Живые ключи
Вот и моя соседка Полина из тех уже детишек, которые своего отца и живым не видали. Ведь она в 1937 году родилась. Когда отец ушел воевать, ей годков пять было. А сейчас уже, конечно, не молодуха. Сама-то двоих хлопчиков поднимала. Муж-то ее Василий, Царство ему небесное, работящий мужик был, но когда мальцы еще пешком под стол ходили, он взял и ушел туда, отколь уже и возврату нет. Погоревала Полина, погоревала и впряглась. Так вот с тех пор и делов, и забот у нее – всё сделать, чтоб детей, значит, поднять.

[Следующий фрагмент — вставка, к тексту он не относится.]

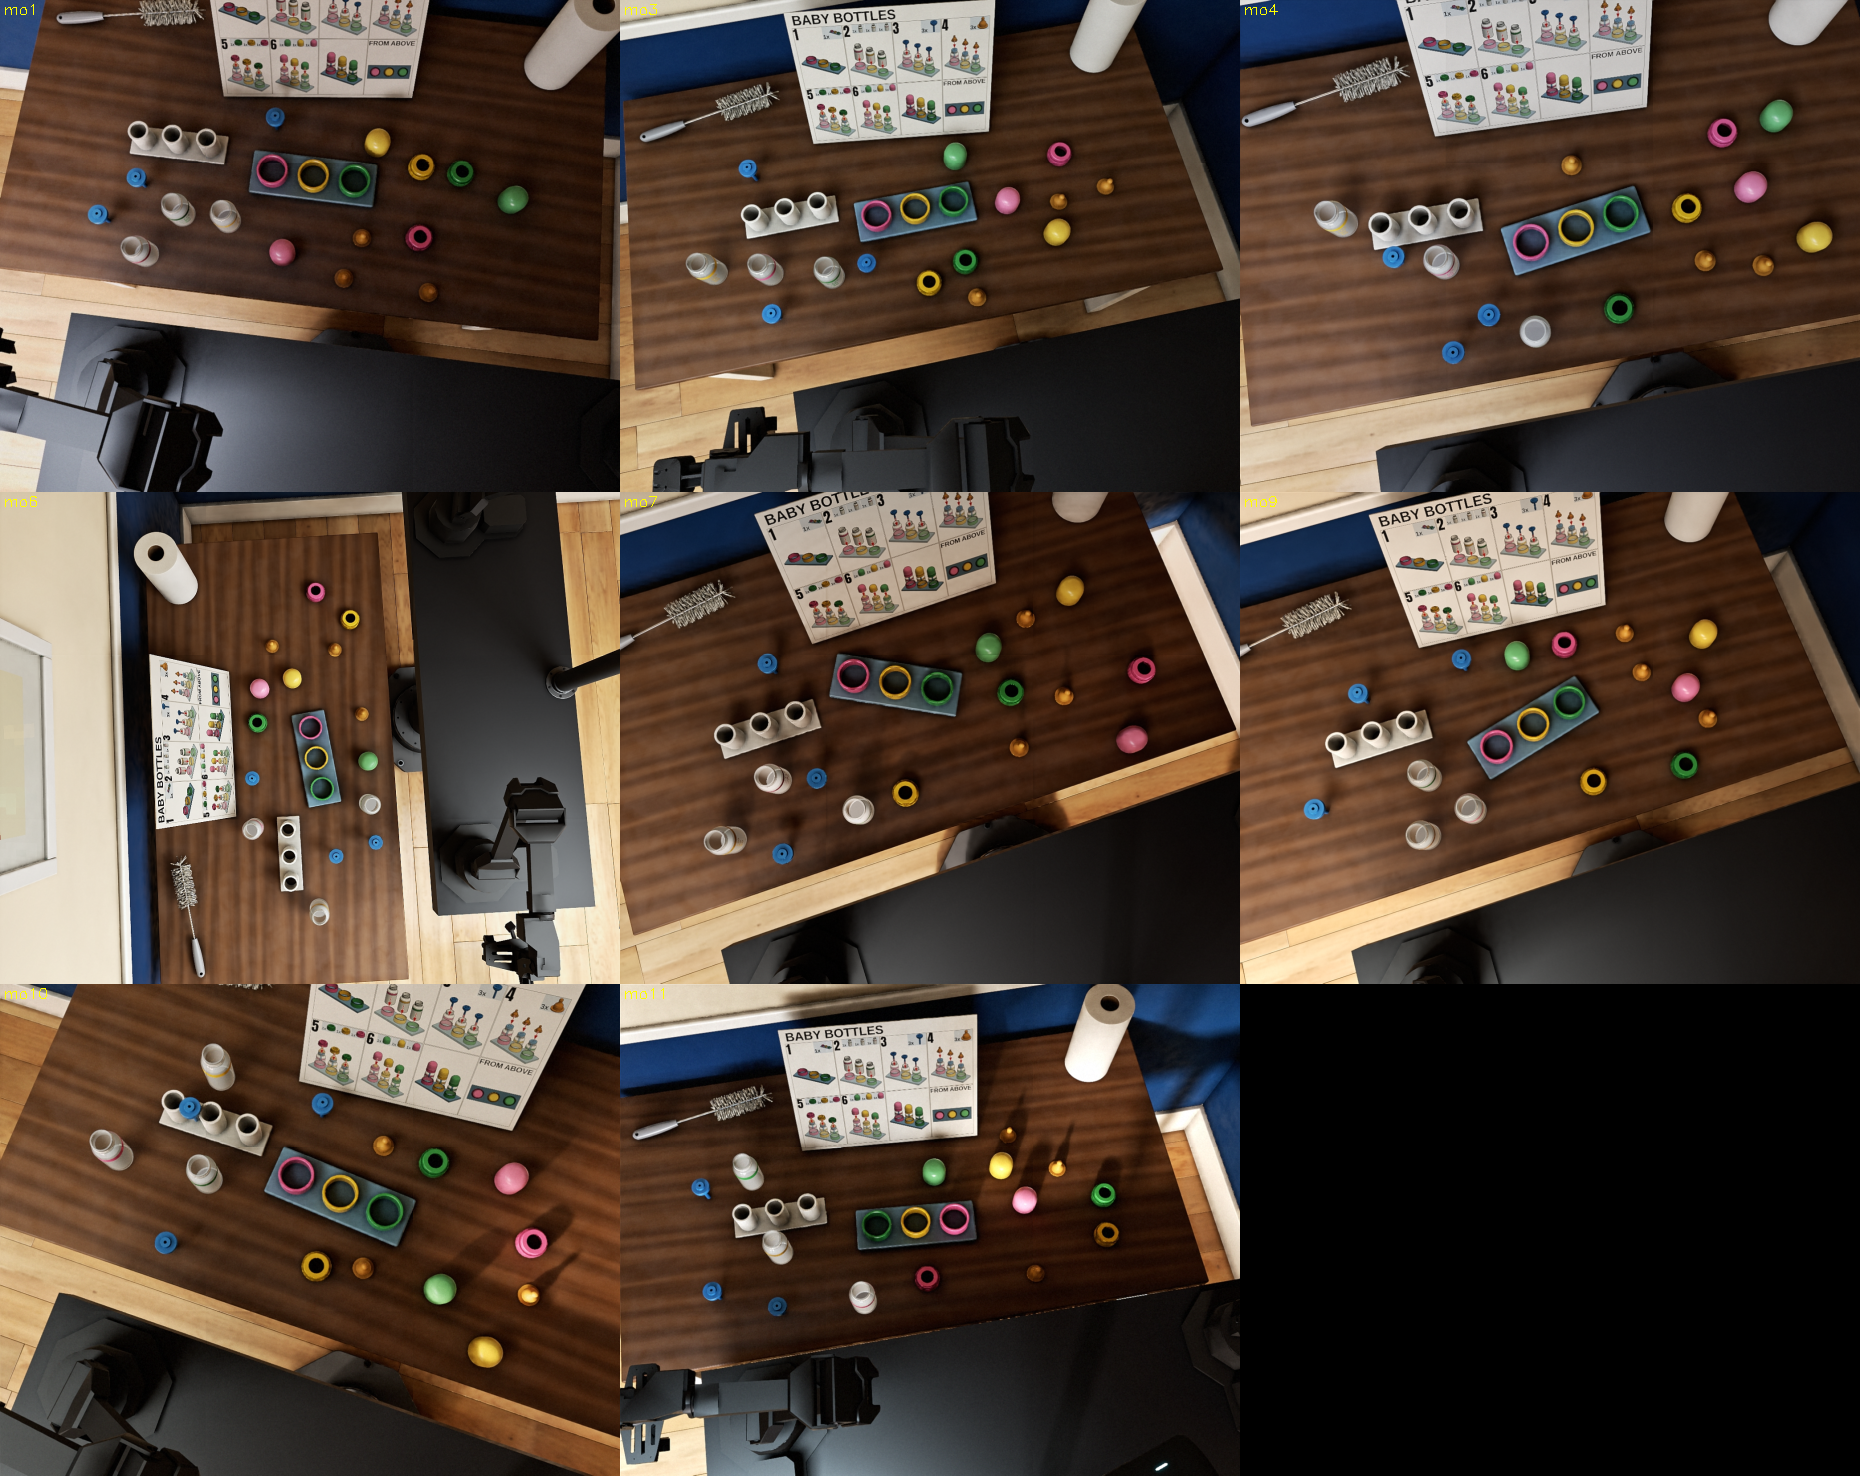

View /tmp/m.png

Младший сын, тот шестидесятого года рождения, вымахал, как говорят, косая сажень в плечах. Правда, головушка буйная, до девок и правды больно охоч. До девок - это понятно, дело молодое. А вот зачем ему правда окаянная, до добра-то она не доводит? Так и у него, Олежека, значит, то заступится за кого, то слабого защищать на троих выходит. Ох, и хлопот он Полине доставил, да и участковому нашему тоже. А так по хозяйству всё тянул, как подрос, мать за это нарадоваться на него не могла. Сам и корову подоит, и в стадо ее выгонит, и на огороде управится, плетень подправит. В общем, мужик, хозяин, одним словом. Правда учеба ему трудно давалась. Но ничего, восемь классов окончил, на шофера выучился. Справный, одним словом хозяин и дом справный. Планы Олег имел: дом новый срубить, дивчину себе присмотрел работящую, из семьи работящей. В общем, пара ему, так в селе решили. А ведь в селе все видно. А тут оказия вышла.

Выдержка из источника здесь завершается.